Banks favour Government bonds
Banks favour Government bonds
Viet Nam's government bond market saw robust development last year and experts expect it will continue to grow this year thanks to high demand from commercial banks.
According to Tran Van Dung, chairman and CEO of the Ha Noi Stock Exchange, G-bonds had continued to develop rapidly in the first quarter of this year on both primary and secondary markets.
As of March 15, the northern stock exchange has mobilised nearly VND43 trillion (US$2 billion) worth of G-bonds for the State budget. The transaction value of G-bonds on the secondary market reached VND69.8 trillion ($3.3 billion), about three times higher than the first three months of last year.
"I think demand from commercial banks for G-bonds will remain at a steady high in the near future, which could stem from positive macro-economic signals in the first two months as well as a soft increase in February inflation of just 1.32 per cent," Dung was quoted as saying by Lao Dong (Labour) newspaper.
He said that bank liquidity was abundant at the moment due to growing deposits, while credit growth was unlikely to rise in the short term.
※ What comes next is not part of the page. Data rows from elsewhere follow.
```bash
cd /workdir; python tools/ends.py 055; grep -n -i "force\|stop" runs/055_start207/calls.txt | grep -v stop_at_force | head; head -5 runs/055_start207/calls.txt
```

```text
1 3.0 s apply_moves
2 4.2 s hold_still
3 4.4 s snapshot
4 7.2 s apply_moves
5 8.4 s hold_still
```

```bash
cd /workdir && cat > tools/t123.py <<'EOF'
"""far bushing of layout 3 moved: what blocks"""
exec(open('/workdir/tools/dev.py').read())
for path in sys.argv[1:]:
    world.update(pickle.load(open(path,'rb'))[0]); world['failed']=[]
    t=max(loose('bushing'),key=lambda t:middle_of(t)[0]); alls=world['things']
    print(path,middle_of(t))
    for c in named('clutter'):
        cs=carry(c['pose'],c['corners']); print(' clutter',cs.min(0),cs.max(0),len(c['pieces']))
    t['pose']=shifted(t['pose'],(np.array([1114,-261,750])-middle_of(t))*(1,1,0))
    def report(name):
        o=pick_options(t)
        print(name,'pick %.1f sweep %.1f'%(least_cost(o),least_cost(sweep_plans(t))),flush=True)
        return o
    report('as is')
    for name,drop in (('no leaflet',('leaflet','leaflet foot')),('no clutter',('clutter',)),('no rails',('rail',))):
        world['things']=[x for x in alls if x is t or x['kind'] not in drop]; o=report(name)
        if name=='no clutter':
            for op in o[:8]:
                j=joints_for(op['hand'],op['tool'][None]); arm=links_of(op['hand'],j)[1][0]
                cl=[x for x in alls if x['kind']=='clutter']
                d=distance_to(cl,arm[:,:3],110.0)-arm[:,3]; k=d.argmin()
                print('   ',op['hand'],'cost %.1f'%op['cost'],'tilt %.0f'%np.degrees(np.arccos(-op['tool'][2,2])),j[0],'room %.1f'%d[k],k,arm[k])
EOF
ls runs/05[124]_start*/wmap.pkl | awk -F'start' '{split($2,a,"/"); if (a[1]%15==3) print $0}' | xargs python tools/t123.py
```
In addition, the number of G- bonds maturing this year was rather large, creating a pool of capital for financial institutions to finance their investments.
"Because deposit interest rates are likely to fall in the near future, G-bonds are drawing interest from commercial banks," he explained.
According to the report "Asia Bond Monitor" by the Asia Development Bank in March 2013, Viet Nam's local currency bond market saw the most rapid growth among emerging East Asian nations, growing 42.7 per cent on a year-on-year basis in the last quarter of 2012.
The growth of the country's bond market was entirely driven by the G-bond market which saw a 54.6 per cent increase year-on-year while its corporate bond market shrank 47.6 per year during the same period.
Of the total $25 billion raised in the forth quarter last year, $24 billion came from G-bonds while corporate bonds were worth just $1 billion.
"New issuance in Viet Nam's corporate sector remained constrained by a combination of high interest rates and investor concerns about corporate sector credit quality as Vietnamese banks have become more cautious about extending new credit," the report said.
The rapid growth of the Vietnamese market has been attributed to the fact that it is one of the smallest markets in the region and thus has great potential for future growth and development.
At the same time, Viet Nam's bond market is drawing higher participation of foreign investors thanks to its improved economic situation.
According to 2012 statistics from the H Noi Stock Exchange, the value of winning bids by foreign investors in the primary market last year accounted for more than 10 per cent of the total market value. On the secondary market, foreign trading also made up over 29 per cent of total transaction value.